麦酱
江筱非2013-12-04 10:54:07
每年麦子上市,母亲都会做半缸麦酱。
将新麦子收回,用文火大锅烀熟,盛进擦干净的簸箕里,放屋里通风处慢慢沥干水份,等热气散尽,再盖上割回家的黄金条 ---- 一种植物。估计一个星期过去,新麦上会长出一层白蒙蒙的霉毫时,揭掉黄金条,一直待到风干为止。
母亲将风干的带有霉块的麦子再用适量的沸水一烫,放进酱料和食盐,盛起和碎,用自家的石磨子磨碎成糊状。这时候,麦酱初步成形,但这酱还是灰白颜色,还不能食用。一直要待到过了三伏,天天要早晒晚收,每天在骄阳下暴晒,要用一根树条儿不断搅动,这样才能让麦酱晒得均匀。
母亲要做工,这和酱的任务就交给我和姐姐。我和姐姐每和一次,都用舌尖轻轻舔舔树枝的顶梢,尝尝这酱熟到几分,期盼麦酱早日能吃。品尝那咸咸的新麦酱,有说不尽的快感。我和姐姐都很黑,母亲说我们都像黑板酱似的,我们像受到无尚的表扬,得意忘形,板酱的滋味很好噢,能与板酱匹配当然是幸事。
有时姐姐不让我尝,因为我总是很嘴馋,总是在她舔了之后,将树梢残留的余酱添得很光荡,再去大口的喝冷水,将肚子喝的鼓胀胀的,舒服透了。
麦酱熟了,板板的,像豆腐花,我们才叫板酱,一筷子挑一个坑,那时候的麦酱是很好吃的,鲜透了。我们早餐的时候,挑一筷子放碗里一搅和,就喝起来,一会儿一碗下去,直吃得肚皮成了鼓,一敲砰砰响。
有句老话:瓜菜半年粮。

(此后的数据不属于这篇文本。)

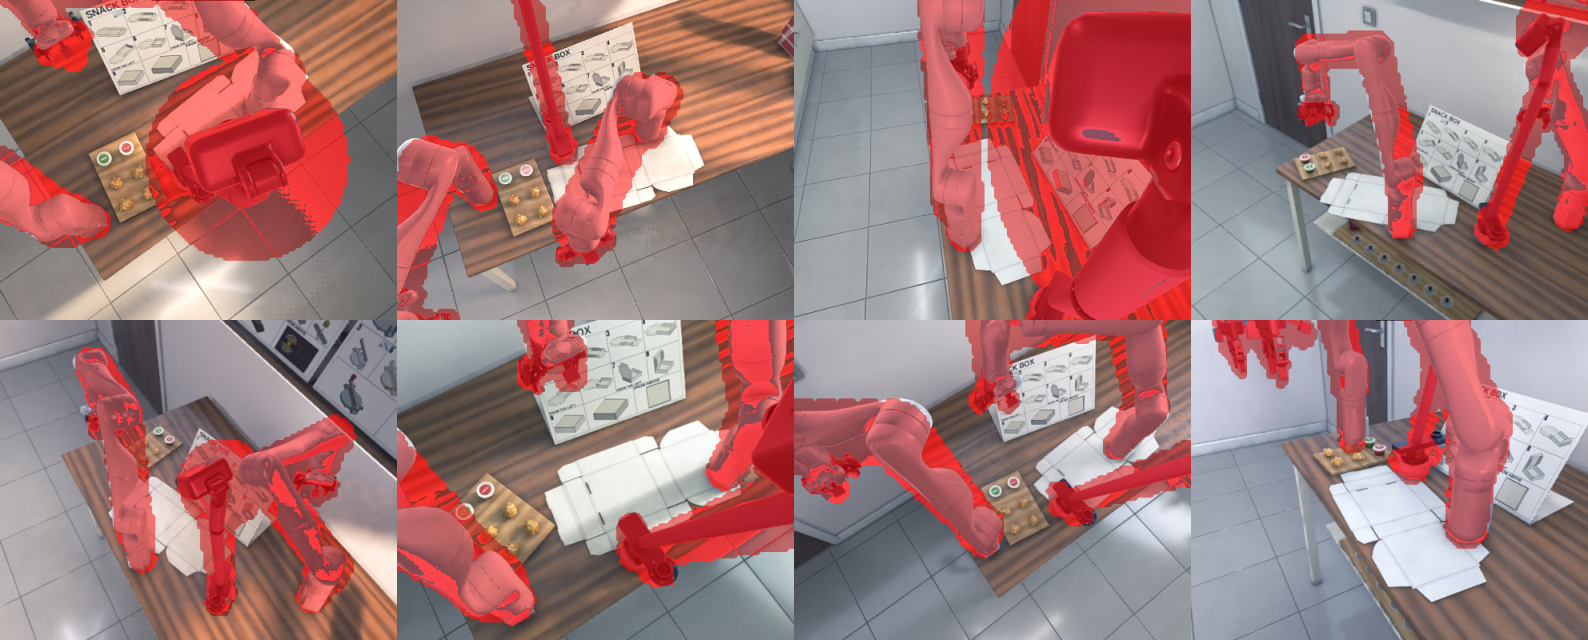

其实在那时农村很少种瓜菜,一是种瓜菜费工夫,二是有菜吃饭,要多吃掉好多粮食,不种瓜菜,还可以省下土地多种粮食,所以我们大部分的下饭菜都是麦酱。
我们生产的大部分粮食都是卖给粮站了,那时粮食虽然紧张,但是很不好卖,粮站总是挑三剔四的,农民只能卖好的、优质的给粮站,自己留下的都是下等粮,出米率很低。缺口粮在农家是常有的事,除了米饭,大部分的食物应当都是麦食,小麦也是杂粮,粮站不怎么收购。
要想伙食好,就要在小麦上下工夫。母亲将洁白的面粉煎成粑,我们就在吃粑的时候蘸着板酱嚼,味道好极了,不逊色于现在高干下馆子,用筷尖夹着海鲜蘸鲜醋的雅趣。
我和姐姐都喜欢在吃粑时,多蘸些酱吃,多喝些水,待父母上工去,就又拿出没吃完的粑偷着蘸酱,再次饱享这雅趣的吃法。
直到今天我和姐都一个性格,每次烧菜时都喜欢在菜里放很多的酱或者酱油,将菜烧得黑糊糊的,感觉吃起来才有滋味,很入口,很下饭。
我的这种吃法别人很不欢迎,说我和姐的黑就是吃酱吃出来的,有时还真给吓着了,谁不想自己好看点,对不。可是,到我们自己烧菜时,还是不由自主的就放多了酱。感觉离了酱菜就没什么味儿。
我平时不怎么喜欢走亲戚,唯独姐姐家,每年少不了要去跑个十趟、八趟的,不在乎她为我多烧几个菜,只喜欢她在烧菜时多放点酱,虽然不是母亲做的那种又咸又鲜的板麦酱,但我们的欢快不减当年。